“Less, But More”: How Losing Genes Can Make Life More Complex

 By: James Allen Jr. S. Yap | Paralogon 

In a surprising twist to our understanding of evolution, a recent study found out that losing genes can actually lead to more complexity. Researchers studying the tunicate Oikopleura dioica discovered that massive gene losses can cause bursts of gene duplication and diversification, an evolutionary pattern they call "less, but more."

Traditionally, scientists have long held to the "less is more" hypothesis, which postulates that adaptive benefits could result from gene loss alone. For instance, previous research has shown that gene losses in mammals, such as those linked to sensory adaptation or immunity, can lead to new physiological specializations and ecological advantages.
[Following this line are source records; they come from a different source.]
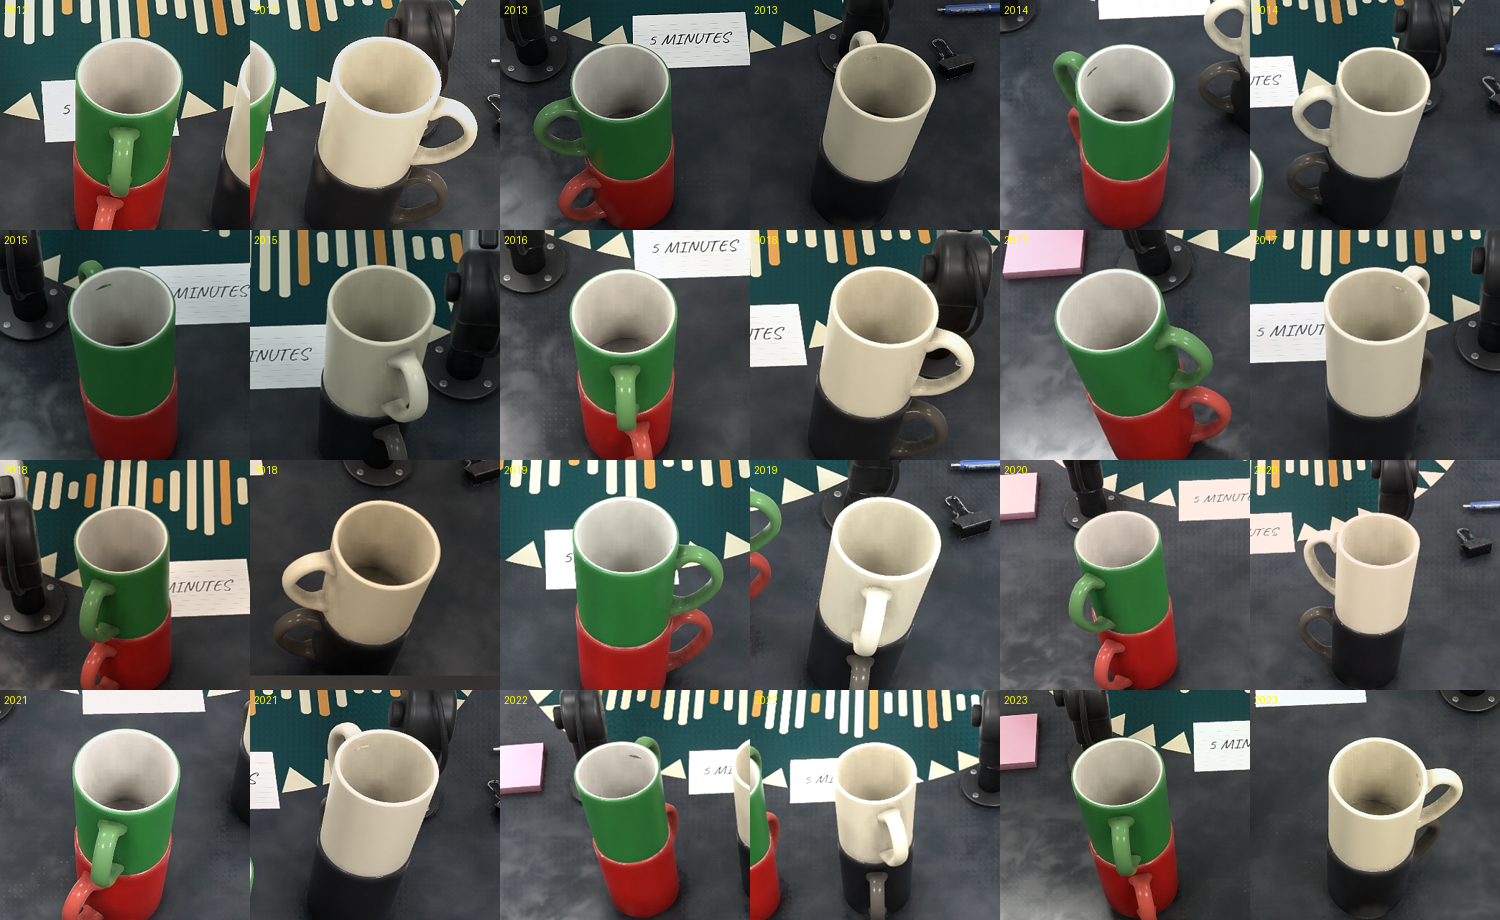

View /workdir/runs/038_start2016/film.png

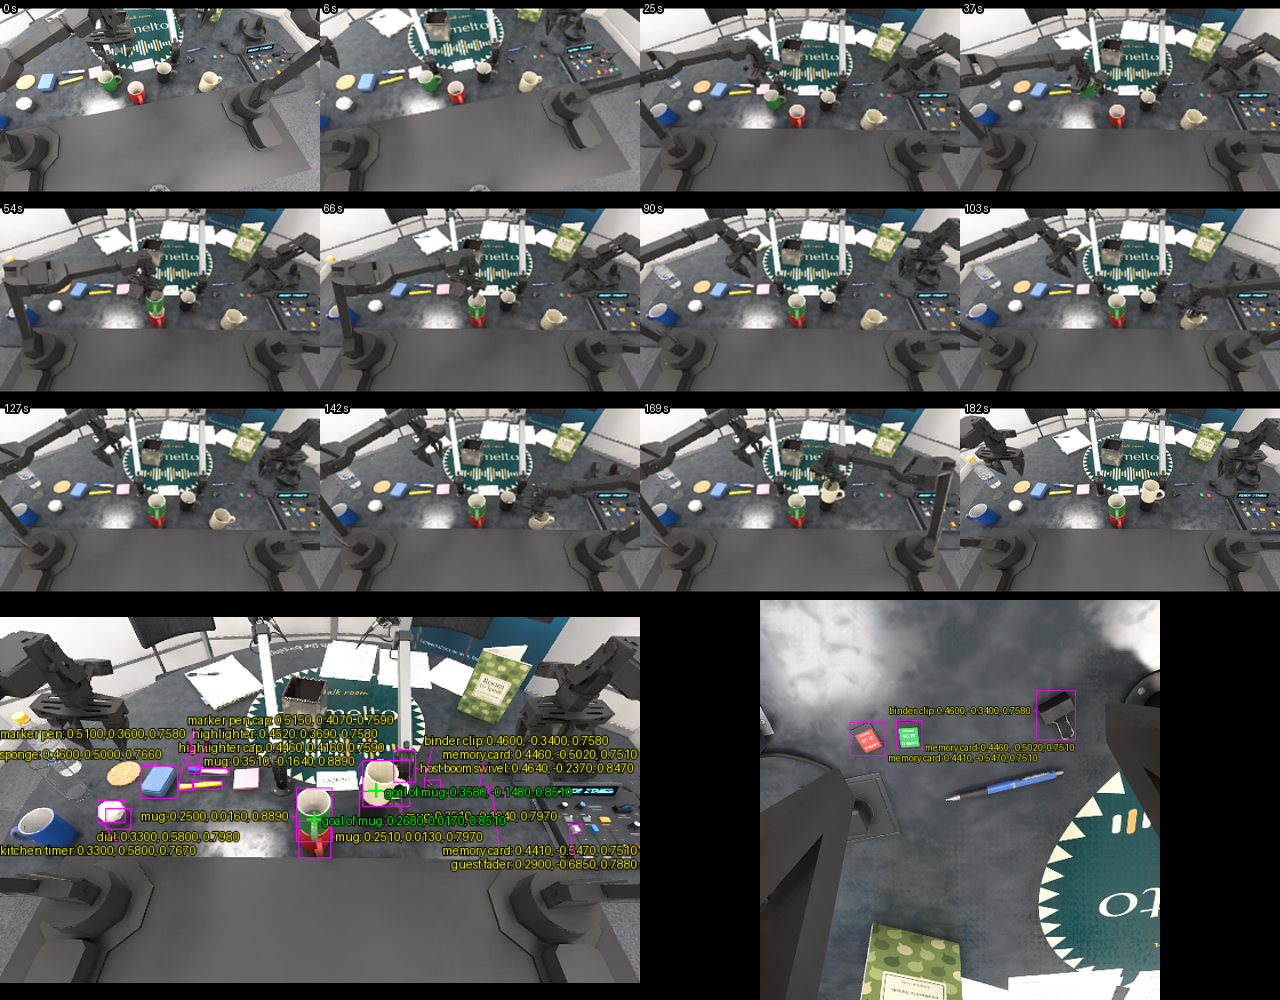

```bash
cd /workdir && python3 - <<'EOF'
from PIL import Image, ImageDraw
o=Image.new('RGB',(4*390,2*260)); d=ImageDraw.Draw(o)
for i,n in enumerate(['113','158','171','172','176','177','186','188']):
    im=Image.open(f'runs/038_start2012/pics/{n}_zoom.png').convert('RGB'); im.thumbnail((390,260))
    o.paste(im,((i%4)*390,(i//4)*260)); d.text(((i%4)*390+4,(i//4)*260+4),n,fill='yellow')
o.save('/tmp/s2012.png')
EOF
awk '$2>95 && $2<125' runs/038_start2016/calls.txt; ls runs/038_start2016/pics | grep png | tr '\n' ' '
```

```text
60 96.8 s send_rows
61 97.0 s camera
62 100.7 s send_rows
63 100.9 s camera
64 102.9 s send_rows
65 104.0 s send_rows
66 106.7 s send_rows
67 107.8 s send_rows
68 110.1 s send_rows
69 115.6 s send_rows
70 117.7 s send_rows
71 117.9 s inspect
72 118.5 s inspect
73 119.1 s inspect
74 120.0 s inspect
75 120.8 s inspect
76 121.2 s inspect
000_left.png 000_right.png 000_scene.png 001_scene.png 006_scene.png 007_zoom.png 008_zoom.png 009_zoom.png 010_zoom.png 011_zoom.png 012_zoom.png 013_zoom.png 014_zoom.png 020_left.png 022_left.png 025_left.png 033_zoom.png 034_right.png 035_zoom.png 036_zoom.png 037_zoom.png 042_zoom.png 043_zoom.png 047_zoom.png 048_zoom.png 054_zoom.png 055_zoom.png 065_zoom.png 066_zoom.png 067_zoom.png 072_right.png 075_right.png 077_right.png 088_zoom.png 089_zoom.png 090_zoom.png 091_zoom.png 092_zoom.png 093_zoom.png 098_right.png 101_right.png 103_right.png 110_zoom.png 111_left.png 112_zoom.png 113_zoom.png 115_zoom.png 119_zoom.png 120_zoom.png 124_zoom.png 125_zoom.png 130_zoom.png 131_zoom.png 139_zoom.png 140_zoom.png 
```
The "less, but more" framework demonstrates that evolution is about how organisms balance both processes to increase adaptation rather than just gaining or losing genes. In O. dioica, the majority of Fibroblast Growth Factor (Fgf) gene subfamilies were eliminated, yet the few that remained were multiplied and developed new functions to compensate for what was lost. 

To uncover this pattern, researchers employed comparative genomic and phylogenetic analyses. Basic Local Alignment Search Tool (BLAST) searches were used to identify Fgf genes in various tunicate species, while Maximum-Likelihood phylogenetic trees and synteny comparisons were used to verify their evolutionary relationships. Such comparative and structural analyses are widely recognized as powerful tools for uncovering the molecular mechanisms that shape genome evolution and functional diversification. To determine whether Fgf genes had been lost or duplicated, they also examined conserved motifs and intron–exon organization in gene and protein structures. With the use of these combined techniques, they were able to precisely recreate the evolutionary history of the Fgf genes in tunicates.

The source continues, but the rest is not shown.